Pumpkin Patch Island Style – Oahu, Hawaii

Seasonal traditions aren’t constrained by climate.  I have celebrated many a Christmas in the southern hemisphere, sweat pouring from my brow, dripping onto the wrapping paper on my lap from a just-opened gift. Christmas doesn’t always mean snow, cold, and a warm fire. 

I have spent Easters anticipating the cool-ish rains, glad to leave the heat behind.  Easter doesn’t always mean daffodils and spring. 

Independence Day?  I remember one particular 4th of July being cold and rainy.   That’s July at high elevation near the equator. 

The lemonade stand before the long line appeared.

This week I was particularly delighted to see a fall pumpkin patch à la Hawaii.  No corn maze or hot apple cider here.  This patch was completely climate appropriate, resisting appropriation from more northern latitudes.  Mason jars with ice-cold li hing lemonade were purchased.  Instead of a fiery array of deciduous autumn leaves, tropical foliage enveloped the grounds.  Hot, cold – orange pumpkins can grow almost anywhere.  Throw in a ride behind a tractor and some local farm animals and you have a pumpkin patch.  No hot cocoa or hope of a crisp breeze necessary.

Truth be told, I didn’t search out this pumpkin patch on my own, though for some families a pumpkin patch visit with the obligatory posed photo in a field of pumpkins is an annual tradition.  However, I was a willing tagalong.  I couldn’t help but wonder, how does a Hawaiian farm do a pumpkin patch?  The answer?  Very well indeed.

What a spectacular petting zoo!  There weren’t just a couple pygmy goats and a rabbit for good measure.  This petting zoo was a legit zoo.  Gorgeous wandering chickens.  Inquisitive alpacas.  Cows, including the only two of the Scottish highlander breed on the island. Lumbering tortoises.  Donkeys. And yes, a variety of friendly goats. 

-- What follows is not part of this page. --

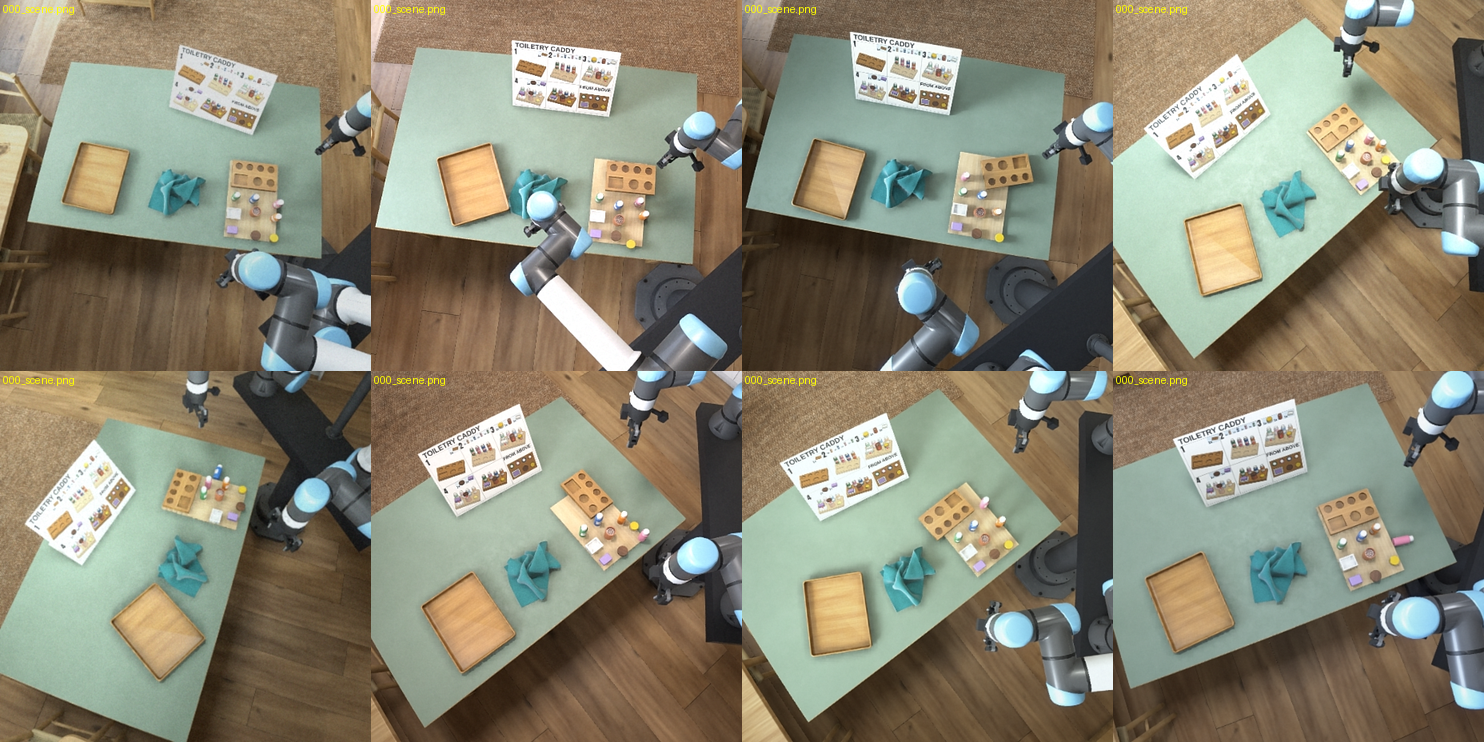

This dove, perched watchfully in his feathered boots, patrolled the top of the guinea fowl coop. Those guinea fowl weren’t going to escape, however. The variety of cast iron cast-offs ensured the roof was going nowhere.
Children wait in line for the hay ride.


Chickens can be some of the most beautiful, exquisite creatures. Here, he could be mistaken for a part of the ornamentation.
The actual pumpkin patch, vines cleaned out, ready for the hordes to descend for photo ops.

Waimanalo Country Farms has been owned and operated by the same family for generations.  Whether or not a change of seasons is in the air, they know how to manage their well-oiled pumpkin patch machine.

2 responses to “Pumpkin Patch Island Style – Oahu, Hawaii”

  1. Hi, Heidi,

    This was a very entertaining piece! Loved the photos. Thanks ever so much!